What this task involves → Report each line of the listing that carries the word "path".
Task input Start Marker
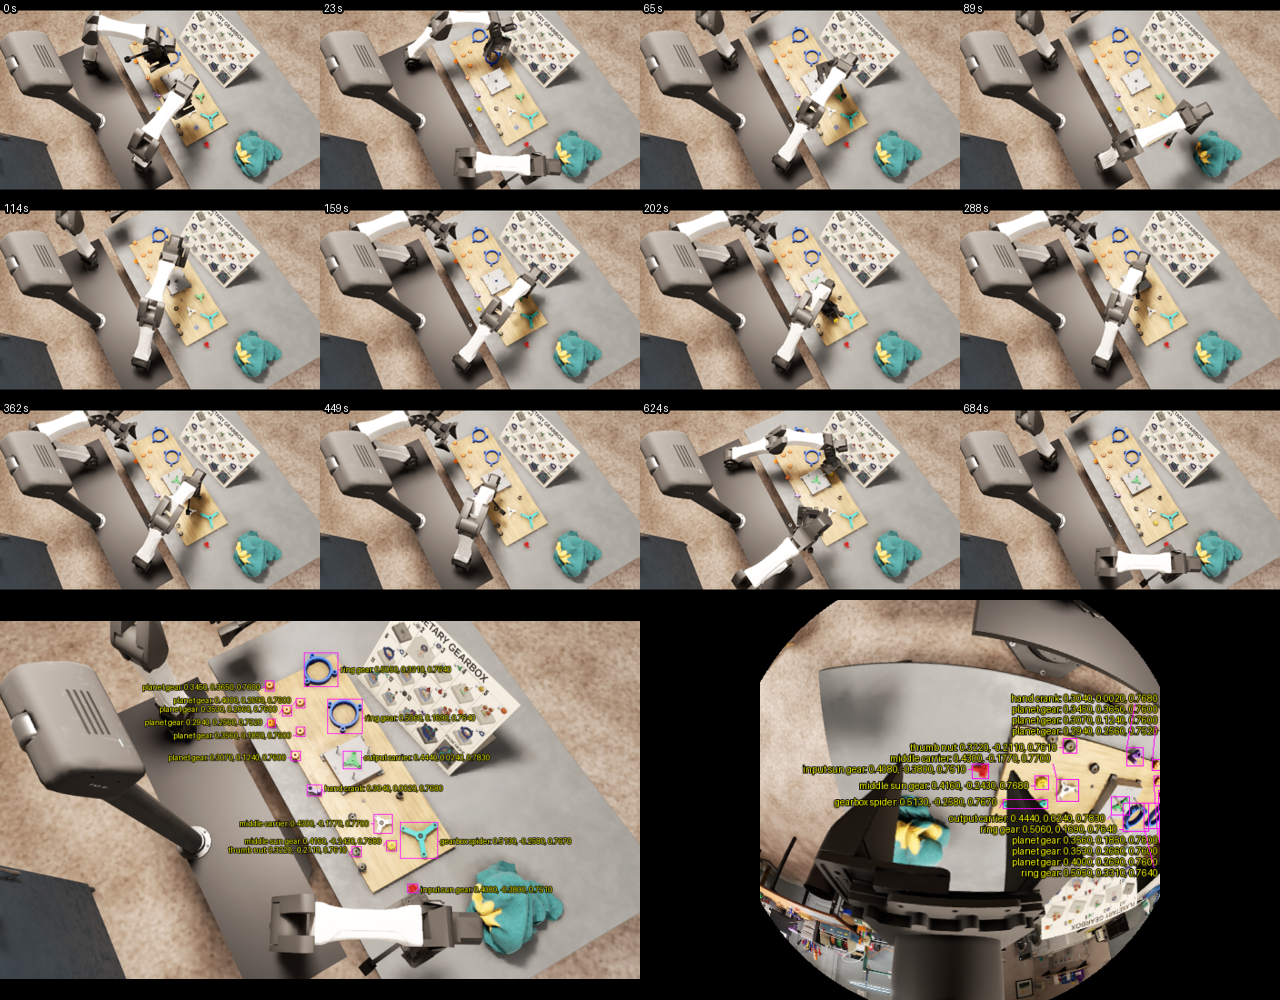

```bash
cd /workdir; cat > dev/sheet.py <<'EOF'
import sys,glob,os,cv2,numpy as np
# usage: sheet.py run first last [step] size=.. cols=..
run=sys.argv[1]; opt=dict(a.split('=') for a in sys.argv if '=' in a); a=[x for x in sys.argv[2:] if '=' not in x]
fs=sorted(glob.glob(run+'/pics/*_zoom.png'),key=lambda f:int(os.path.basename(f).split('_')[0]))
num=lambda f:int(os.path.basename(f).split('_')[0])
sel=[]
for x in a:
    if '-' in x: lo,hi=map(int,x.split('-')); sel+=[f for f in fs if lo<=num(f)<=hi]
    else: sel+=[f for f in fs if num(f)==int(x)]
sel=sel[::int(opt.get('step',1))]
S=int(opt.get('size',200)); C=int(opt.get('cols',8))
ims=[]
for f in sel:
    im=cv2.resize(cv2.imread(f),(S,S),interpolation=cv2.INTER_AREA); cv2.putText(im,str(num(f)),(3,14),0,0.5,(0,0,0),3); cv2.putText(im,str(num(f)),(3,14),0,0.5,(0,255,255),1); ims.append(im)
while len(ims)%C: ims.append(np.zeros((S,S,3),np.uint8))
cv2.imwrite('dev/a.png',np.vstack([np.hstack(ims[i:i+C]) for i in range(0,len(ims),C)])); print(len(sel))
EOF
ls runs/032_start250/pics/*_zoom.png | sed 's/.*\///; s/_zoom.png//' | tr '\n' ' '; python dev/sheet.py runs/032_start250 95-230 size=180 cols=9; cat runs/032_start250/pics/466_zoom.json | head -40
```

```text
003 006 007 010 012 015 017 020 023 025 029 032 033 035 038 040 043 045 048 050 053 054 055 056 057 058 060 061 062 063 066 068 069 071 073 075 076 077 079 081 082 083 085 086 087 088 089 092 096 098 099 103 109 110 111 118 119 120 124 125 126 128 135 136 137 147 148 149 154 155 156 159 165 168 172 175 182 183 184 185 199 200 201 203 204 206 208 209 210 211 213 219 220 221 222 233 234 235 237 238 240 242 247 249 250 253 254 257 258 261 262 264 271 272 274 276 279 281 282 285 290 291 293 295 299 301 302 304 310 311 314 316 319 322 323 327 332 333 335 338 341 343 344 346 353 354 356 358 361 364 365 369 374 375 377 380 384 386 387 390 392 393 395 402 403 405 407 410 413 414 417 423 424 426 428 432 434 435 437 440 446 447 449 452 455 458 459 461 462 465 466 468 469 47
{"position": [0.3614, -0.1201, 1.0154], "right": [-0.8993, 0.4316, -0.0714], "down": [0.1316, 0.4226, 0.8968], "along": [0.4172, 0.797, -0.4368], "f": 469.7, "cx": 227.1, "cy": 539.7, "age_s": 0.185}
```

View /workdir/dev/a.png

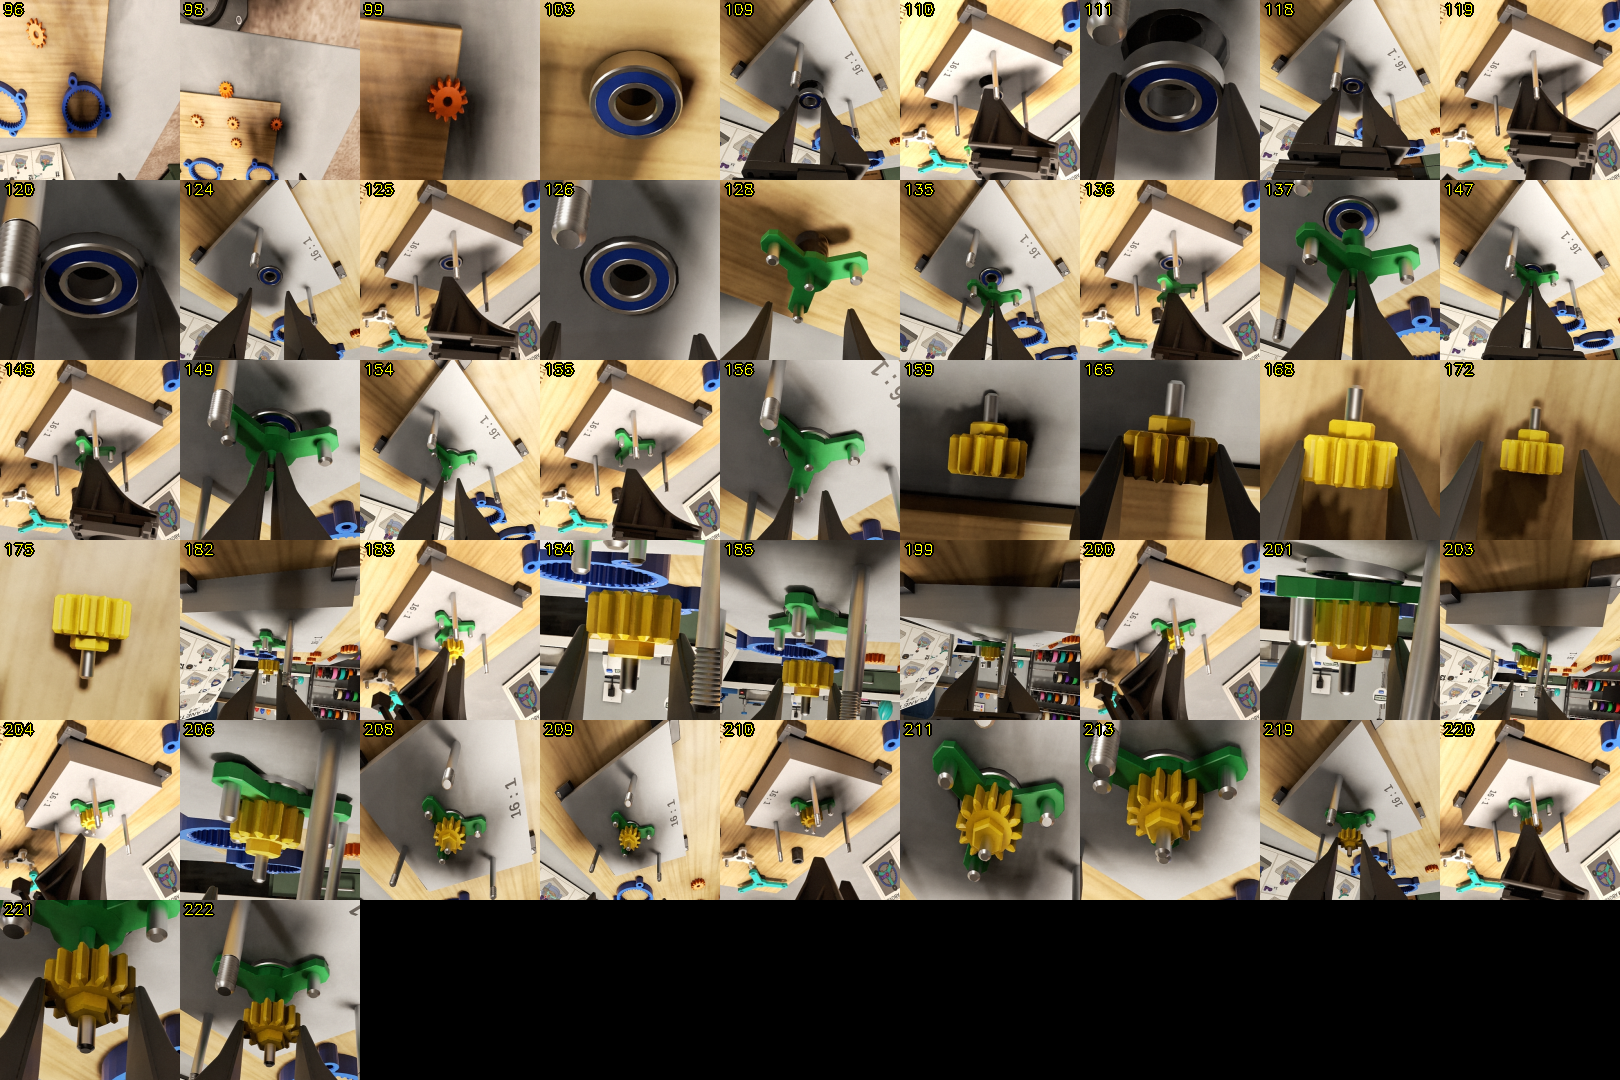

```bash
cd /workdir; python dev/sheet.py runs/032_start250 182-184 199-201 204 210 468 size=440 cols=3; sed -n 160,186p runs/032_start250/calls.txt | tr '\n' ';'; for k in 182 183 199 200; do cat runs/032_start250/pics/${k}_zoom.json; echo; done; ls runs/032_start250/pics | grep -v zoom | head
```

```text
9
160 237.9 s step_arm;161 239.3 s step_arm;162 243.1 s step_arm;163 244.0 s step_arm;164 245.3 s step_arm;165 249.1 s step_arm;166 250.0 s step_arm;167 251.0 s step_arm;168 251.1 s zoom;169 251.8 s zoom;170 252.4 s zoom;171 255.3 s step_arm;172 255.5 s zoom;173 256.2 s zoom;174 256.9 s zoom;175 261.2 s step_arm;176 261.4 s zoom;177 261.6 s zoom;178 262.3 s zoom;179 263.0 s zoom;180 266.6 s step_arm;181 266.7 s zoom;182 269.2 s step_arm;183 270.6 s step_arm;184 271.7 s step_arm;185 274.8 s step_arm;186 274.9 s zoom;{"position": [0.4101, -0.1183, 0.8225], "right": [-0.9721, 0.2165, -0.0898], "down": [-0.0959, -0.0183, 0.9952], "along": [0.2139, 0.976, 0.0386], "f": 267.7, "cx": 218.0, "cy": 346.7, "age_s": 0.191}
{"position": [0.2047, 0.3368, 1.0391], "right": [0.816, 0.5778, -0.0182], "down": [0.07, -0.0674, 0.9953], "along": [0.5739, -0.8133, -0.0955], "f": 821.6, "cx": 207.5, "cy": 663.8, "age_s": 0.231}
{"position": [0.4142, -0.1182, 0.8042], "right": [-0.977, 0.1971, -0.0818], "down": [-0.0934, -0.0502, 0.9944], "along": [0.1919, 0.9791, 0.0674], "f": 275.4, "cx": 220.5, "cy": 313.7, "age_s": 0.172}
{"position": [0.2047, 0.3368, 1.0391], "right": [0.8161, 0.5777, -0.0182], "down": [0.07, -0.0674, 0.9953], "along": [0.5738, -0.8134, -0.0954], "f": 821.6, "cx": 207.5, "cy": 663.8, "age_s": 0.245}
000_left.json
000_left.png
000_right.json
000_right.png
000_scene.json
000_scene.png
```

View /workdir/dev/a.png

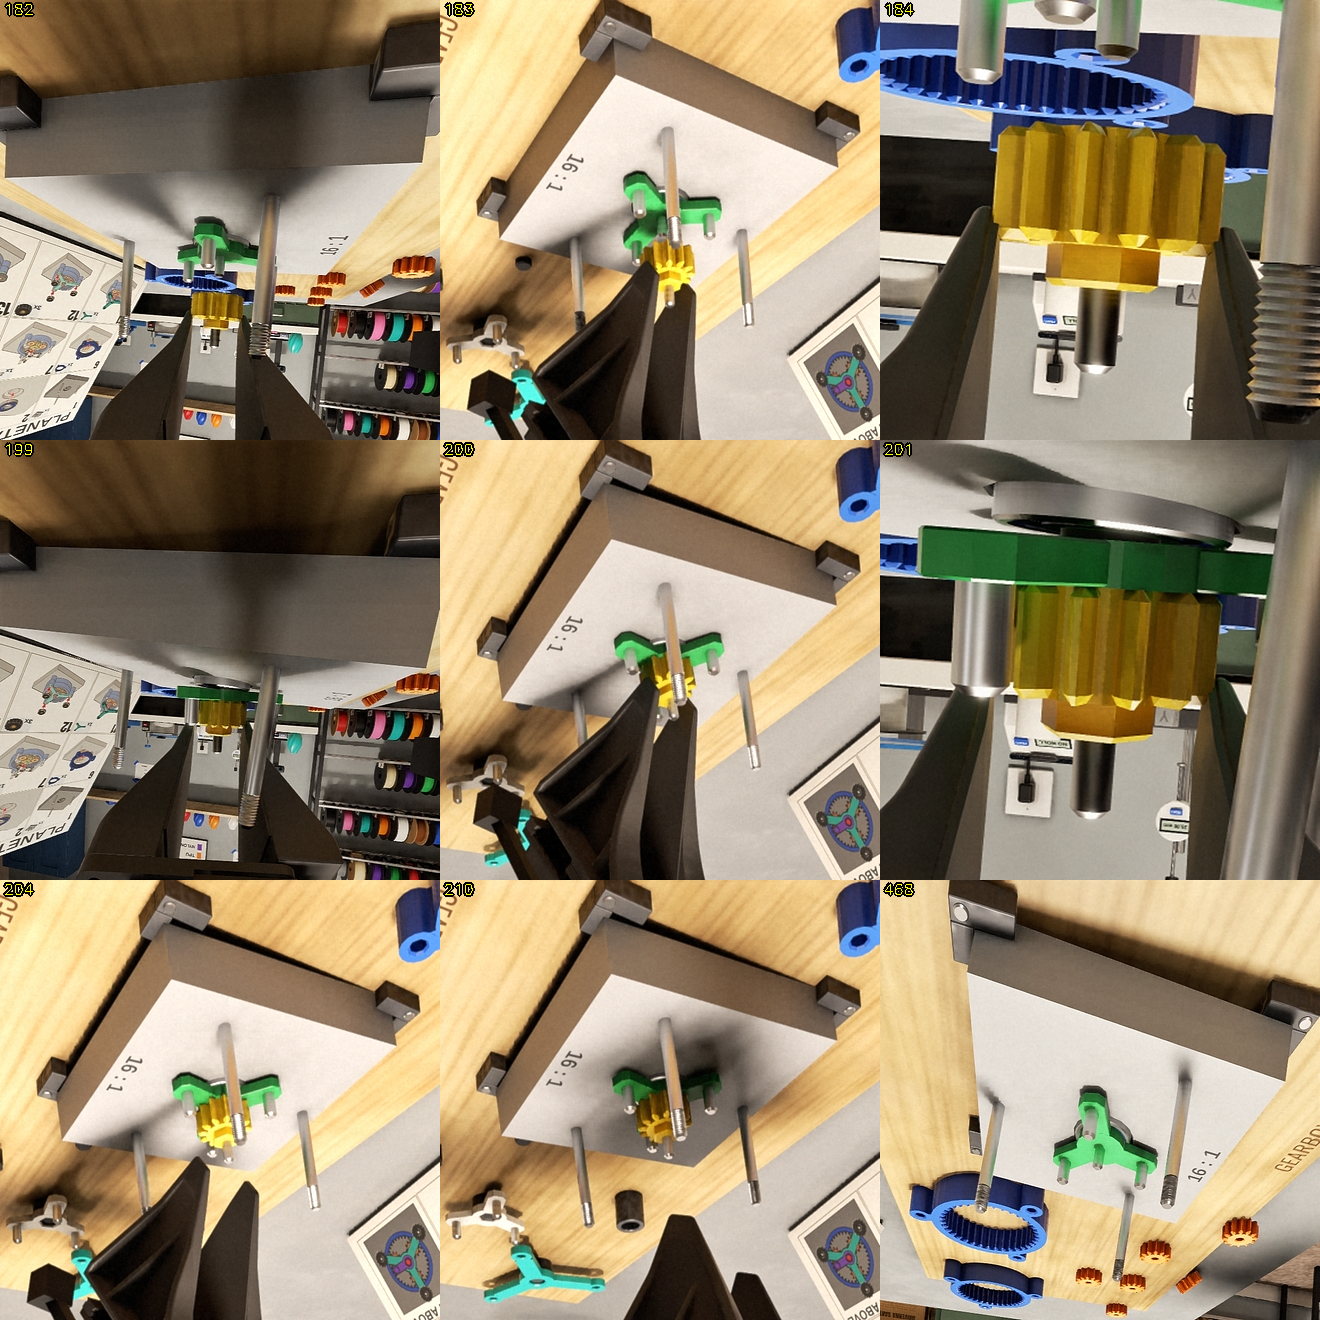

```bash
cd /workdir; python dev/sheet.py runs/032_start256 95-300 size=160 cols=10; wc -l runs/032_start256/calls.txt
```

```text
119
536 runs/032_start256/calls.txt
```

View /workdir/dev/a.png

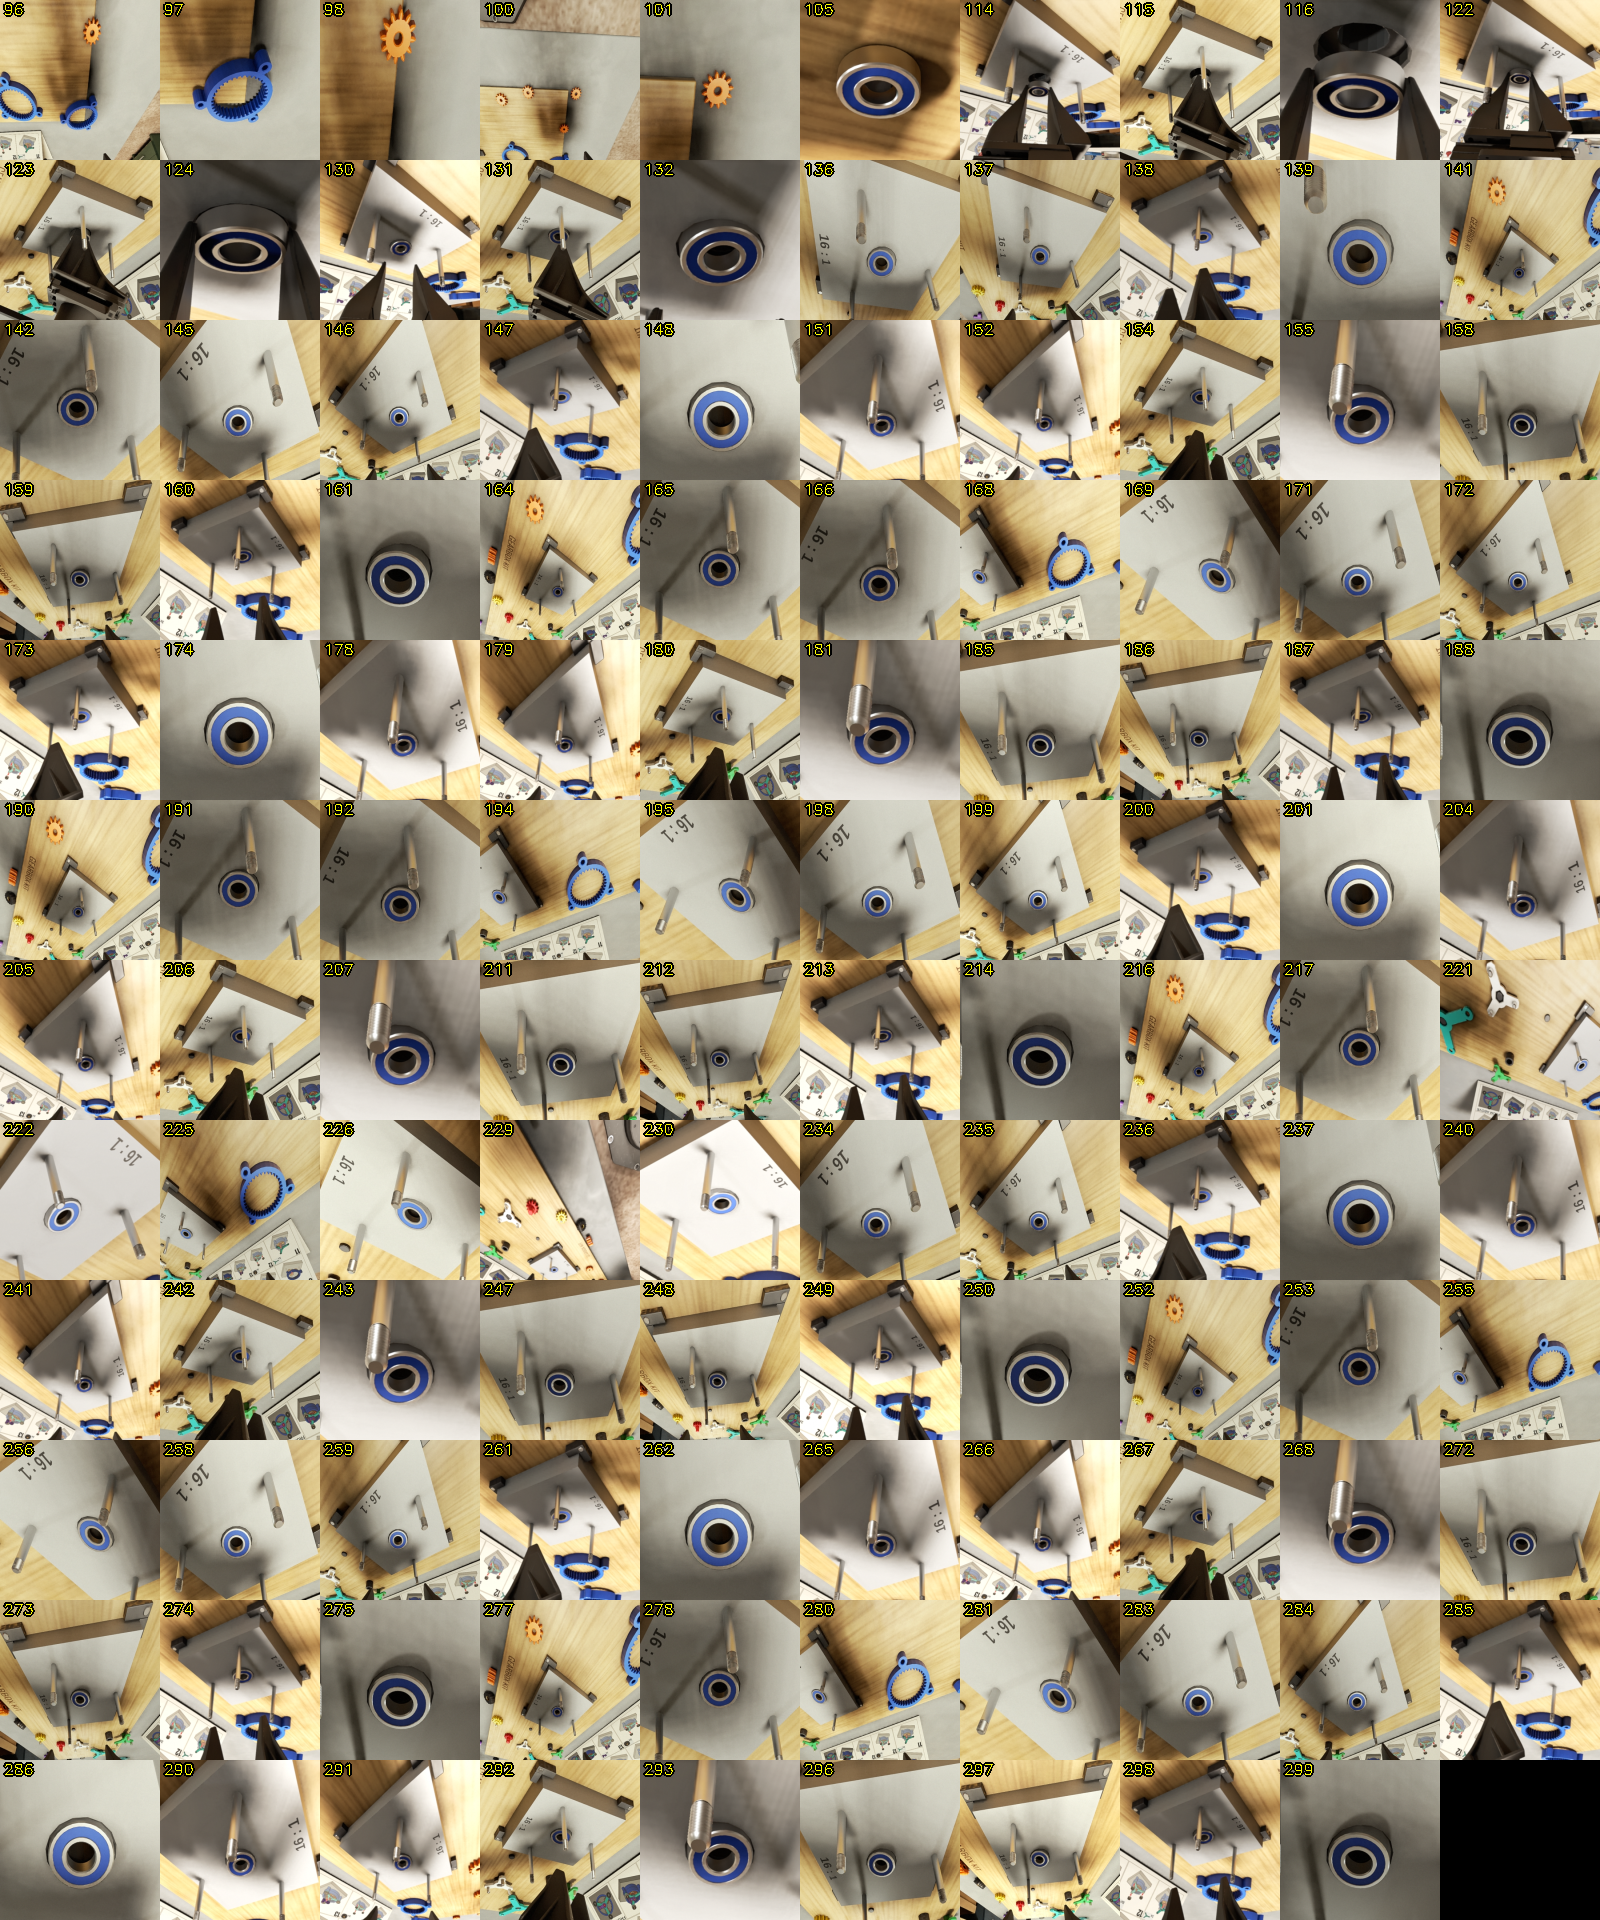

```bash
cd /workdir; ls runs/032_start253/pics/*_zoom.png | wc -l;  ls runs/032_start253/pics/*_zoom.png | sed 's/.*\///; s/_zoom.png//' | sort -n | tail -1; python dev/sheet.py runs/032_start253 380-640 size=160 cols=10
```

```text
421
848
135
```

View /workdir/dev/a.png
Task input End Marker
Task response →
fs=sorted(glob.glob(run+'/pics/*_zoom.png'),key=lambda f:int(os.path.basename(f).split('_')[0]))
num=lambda f:int(os.path.basename(f).split('_')[0])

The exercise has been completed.